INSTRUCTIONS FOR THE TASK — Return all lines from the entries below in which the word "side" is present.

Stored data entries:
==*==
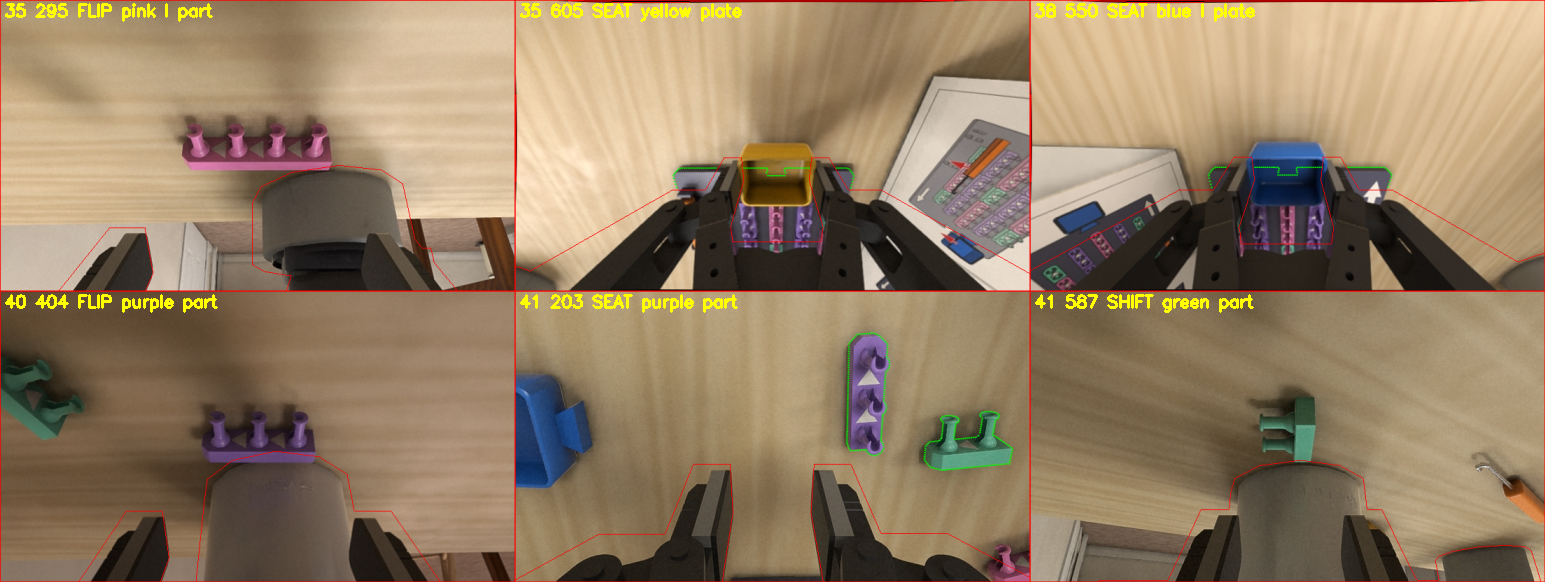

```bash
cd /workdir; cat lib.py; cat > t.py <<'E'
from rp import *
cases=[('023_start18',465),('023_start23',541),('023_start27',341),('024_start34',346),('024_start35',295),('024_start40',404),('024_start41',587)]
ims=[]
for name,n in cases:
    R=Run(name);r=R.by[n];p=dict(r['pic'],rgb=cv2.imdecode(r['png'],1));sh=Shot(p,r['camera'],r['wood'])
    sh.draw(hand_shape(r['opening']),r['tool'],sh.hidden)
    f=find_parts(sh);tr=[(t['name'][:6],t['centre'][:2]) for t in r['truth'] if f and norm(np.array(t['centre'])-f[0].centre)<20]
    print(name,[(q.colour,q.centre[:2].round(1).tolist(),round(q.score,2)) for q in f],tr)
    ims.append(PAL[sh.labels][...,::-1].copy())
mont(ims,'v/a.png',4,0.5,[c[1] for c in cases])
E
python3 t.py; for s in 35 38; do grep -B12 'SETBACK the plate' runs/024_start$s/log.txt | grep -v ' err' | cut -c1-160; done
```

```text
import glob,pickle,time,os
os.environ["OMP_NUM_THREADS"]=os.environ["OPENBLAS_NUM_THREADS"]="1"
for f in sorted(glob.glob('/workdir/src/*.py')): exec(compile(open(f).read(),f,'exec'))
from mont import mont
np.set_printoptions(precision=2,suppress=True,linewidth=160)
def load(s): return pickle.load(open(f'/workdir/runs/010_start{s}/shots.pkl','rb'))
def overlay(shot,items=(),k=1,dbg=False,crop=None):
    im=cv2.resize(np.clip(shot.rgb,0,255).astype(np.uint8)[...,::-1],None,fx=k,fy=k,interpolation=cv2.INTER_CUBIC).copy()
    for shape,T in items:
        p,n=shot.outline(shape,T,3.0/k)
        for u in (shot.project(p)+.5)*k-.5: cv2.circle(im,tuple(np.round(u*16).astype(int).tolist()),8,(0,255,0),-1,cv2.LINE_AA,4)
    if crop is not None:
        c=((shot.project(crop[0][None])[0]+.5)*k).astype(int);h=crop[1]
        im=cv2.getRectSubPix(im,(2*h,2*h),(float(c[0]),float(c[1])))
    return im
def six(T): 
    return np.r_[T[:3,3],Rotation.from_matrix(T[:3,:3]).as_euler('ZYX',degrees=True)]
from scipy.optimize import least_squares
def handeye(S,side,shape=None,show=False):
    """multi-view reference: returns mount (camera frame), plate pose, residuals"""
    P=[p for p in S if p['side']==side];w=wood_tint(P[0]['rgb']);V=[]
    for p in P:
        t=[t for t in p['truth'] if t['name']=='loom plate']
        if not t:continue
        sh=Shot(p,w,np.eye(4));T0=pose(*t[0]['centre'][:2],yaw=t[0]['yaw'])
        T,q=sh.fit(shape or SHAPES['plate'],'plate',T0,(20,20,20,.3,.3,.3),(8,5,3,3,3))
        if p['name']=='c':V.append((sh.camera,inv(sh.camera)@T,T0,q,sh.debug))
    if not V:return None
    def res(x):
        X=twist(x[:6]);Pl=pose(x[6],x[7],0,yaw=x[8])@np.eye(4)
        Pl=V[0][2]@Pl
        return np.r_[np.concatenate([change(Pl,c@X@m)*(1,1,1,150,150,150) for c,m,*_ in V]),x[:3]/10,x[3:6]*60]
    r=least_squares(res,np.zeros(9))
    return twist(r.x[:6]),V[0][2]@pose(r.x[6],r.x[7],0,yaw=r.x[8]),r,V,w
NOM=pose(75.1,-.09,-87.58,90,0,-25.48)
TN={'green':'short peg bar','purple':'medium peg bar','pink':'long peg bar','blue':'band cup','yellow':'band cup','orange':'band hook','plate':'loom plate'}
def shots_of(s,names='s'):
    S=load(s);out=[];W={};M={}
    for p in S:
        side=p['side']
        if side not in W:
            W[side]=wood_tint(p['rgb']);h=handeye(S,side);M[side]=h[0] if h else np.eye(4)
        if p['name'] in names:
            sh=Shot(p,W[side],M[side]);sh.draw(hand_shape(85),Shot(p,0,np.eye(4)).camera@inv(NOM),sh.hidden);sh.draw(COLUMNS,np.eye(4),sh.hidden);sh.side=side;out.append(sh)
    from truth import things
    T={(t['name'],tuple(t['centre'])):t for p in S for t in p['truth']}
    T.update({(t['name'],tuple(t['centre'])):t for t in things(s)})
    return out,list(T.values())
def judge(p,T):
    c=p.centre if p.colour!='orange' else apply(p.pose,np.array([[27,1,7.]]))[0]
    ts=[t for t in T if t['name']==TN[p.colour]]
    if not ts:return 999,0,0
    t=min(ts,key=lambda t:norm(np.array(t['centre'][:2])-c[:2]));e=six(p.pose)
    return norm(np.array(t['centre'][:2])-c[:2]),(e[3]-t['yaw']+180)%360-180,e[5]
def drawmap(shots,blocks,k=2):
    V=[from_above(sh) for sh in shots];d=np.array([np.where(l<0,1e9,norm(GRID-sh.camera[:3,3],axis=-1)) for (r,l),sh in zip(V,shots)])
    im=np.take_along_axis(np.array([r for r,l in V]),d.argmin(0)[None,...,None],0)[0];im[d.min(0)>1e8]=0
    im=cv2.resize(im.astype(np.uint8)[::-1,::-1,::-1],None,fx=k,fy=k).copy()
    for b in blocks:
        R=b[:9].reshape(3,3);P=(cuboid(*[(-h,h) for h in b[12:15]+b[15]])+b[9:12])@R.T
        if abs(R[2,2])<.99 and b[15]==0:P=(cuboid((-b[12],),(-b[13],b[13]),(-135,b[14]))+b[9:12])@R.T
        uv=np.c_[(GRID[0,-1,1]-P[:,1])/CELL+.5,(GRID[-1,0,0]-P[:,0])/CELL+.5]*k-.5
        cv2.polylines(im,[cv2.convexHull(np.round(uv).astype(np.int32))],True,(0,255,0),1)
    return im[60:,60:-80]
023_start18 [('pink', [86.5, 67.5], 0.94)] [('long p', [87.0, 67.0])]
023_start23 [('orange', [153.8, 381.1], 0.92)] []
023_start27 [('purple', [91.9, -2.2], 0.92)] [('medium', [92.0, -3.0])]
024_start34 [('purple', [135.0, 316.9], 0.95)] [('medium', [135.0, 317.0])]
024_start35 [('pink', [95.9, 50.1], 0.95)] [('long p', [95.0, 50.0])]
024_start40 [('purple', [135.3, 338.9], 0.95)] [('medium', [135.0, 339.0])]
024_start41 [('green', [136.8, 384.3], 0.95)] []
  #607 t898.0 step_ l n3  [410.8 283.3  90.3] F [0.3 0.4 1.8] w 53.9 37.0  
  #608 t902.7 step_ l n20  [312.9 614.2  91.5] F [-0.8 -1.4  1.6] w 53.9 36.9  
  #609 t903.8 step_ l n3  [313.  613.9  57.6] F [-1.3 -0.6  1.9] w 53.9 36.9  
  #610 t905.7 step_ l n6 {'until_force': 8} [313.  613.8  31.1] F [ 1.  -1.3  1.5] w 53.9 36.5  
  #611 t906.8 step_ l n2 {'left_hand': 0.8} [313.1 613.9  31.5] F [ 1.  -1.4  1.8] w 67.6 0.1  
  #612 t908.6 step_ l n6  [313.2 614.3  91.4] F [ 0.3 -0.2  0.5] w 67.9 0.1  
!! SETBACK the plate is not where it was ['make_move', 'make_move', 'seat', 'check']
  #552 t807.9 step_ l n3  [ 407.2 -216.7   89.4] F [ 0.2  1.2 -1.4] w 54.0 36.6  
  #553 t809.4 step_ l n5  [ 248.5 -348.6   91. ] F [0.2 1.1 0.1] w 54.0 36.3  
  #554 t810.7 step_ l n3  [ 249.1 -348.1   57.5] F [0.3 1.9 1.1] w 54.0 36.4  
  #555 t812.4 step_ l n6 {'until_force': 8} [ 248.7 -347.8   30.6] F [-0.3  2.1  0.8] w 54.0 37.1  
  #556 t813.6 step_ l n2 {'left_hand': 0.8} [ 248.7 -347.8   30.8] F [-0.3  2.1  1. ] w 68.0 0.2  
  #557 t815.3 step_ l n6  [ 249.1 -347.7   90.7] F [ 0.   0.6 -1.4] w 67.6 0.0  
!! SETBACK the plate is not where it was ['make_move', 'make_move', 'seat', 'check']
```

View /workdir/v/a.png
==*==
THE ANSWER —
def handeye(S,side,shape=None,show=False):
    P=[p for p in S if p['side']==side];w=wood_tint(P[0]['rgb']);V=[]
        side=p['side']
        if side not in W:
            W[side]=wood_tint(p['rgb']);h=handeye(S,side);M[side]=h[0] if h else np.eye(4)
            sh=Shot(p,W[side],M[side]);sh.draw(hand_shape(85),Shot(p,0,np.eye(4)).camera@inv(NOM),sh.hidden);sh.draw(COLUMNS,np.eye(4),sh.hidden);sh.side=side;out.append(sh)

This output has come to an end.